Just so I'm understanding, why would all traffic need to go to my router (do you mean the opnsense one or the tplink one) twice? Wouldn't it go Device -> Switch -> opnsense -> modem > internet? Or for my intranet communications, Device1 -> switch -> opnsense -> switch -> device2
OPNsense is a gateway/firewall/DHCP/router my network looks like this
optical to Ethernet conversion (the isp's things) -> opnsense box -> network switch -> all other device (including wifi APs)
all traffic gets routed thru the opnsense box as it is the gateway to my network, runs the ipv4 nat and DHCP server
router in their comment refers to the the one that actually touches the Internet
Why don't you just plug your firewall directly in? Take your Internet and plug it into your Wan port.
Could you please explain in more detail? The goal is to plug my firewall directly in, as I understand it.
Take the cable coming out of the ISP modem and plug it straight into the firewall. Nothing inbetween
That is what I have been planning per my other comments.
Yeah I just misunderstood
If I'm picturing the gear right, putting the TP into AP mode would just make it a client of the network that would then serve as your WiFi and the new box could be set up as the router/gateway for both the TP and the other clients formerly plugged into the TP.

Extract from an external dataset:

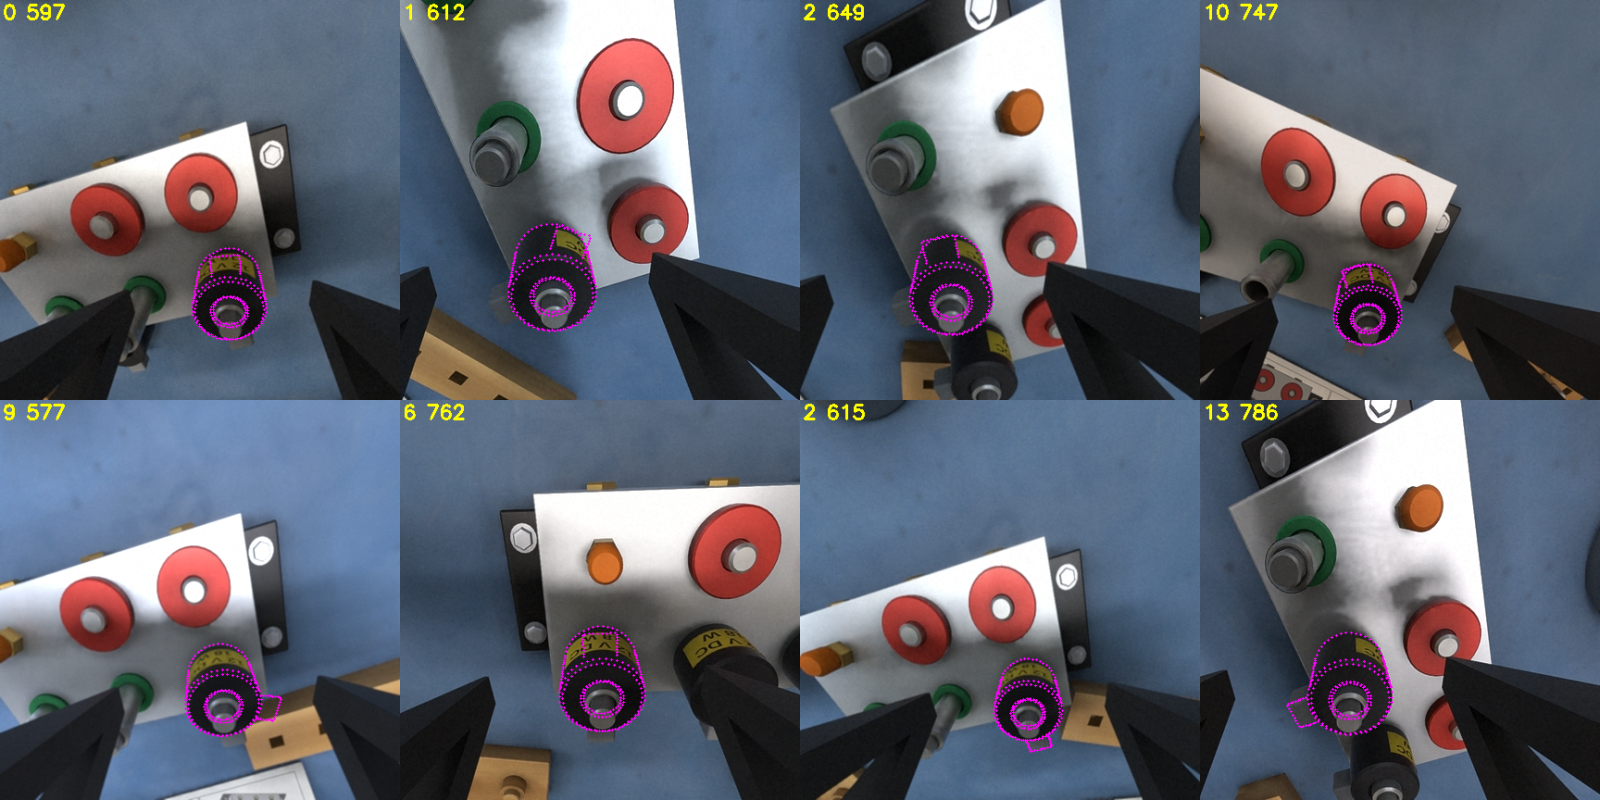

Usually, changing the mode from router to AP would keep the LAN side active as an unmanaged switch, and may even add the wan port to it. So if all above holds true go modem, Celeron (opnsense), TP (LAN to LAN) and then plug the remaining Ethernet either into the TP or the other LAN ports on the Celeron box, both should be the same local network.
That would be great, and if the WAN port becomes a LAN port, even better. I don't see anything about that in the manual, but I'll cross my fingers
You could try OpenWRT
Edit: its not supported. You would need to go buy a device with support.
Worst case I'll just use the 4 LAN ports on the TPLink and leave the WAN on the TPLink unused
How will you get internet?
another roart of the thread suggested using the Celeron box as an OPNsense router
Modem to WAN port of firewall, LAN port of firewall to wireless router in AP mode, other lan ports to other devices?
It works so long as you're not trying to create separate networks. When/if you decide to start with some vlan madness and such the AP likely won't work for that, unless it's fancy and can do multiple SSID on separate clans, but most WiFi/router combos don't go that far.
Basically the new firewall/router box becomes the boss of everything done ng DHCP, likely DNS relaying, and all the monitoring. Simple and efficient, just wouldn't go hosting public services with the setup since there's no 'DMZ' to keep it separate from you personal devices.
Cool, that's exactly what my plan is currently. I will eventually run all the cables but I want to drop in this firewall and start learning it in the meantime.
I may even go the route of some managed switches and WANs that do support multiple SSIDs on different VLANs, but first I want to get comfortable with my new single network.
Just wanted to update everyone that the wireless router does turn into a 5 port unmanaged switch when changed to AP mode, and that the topology of Modem -> AP's WAN (this is now a Lan port because it's a switch) -> devices is working great!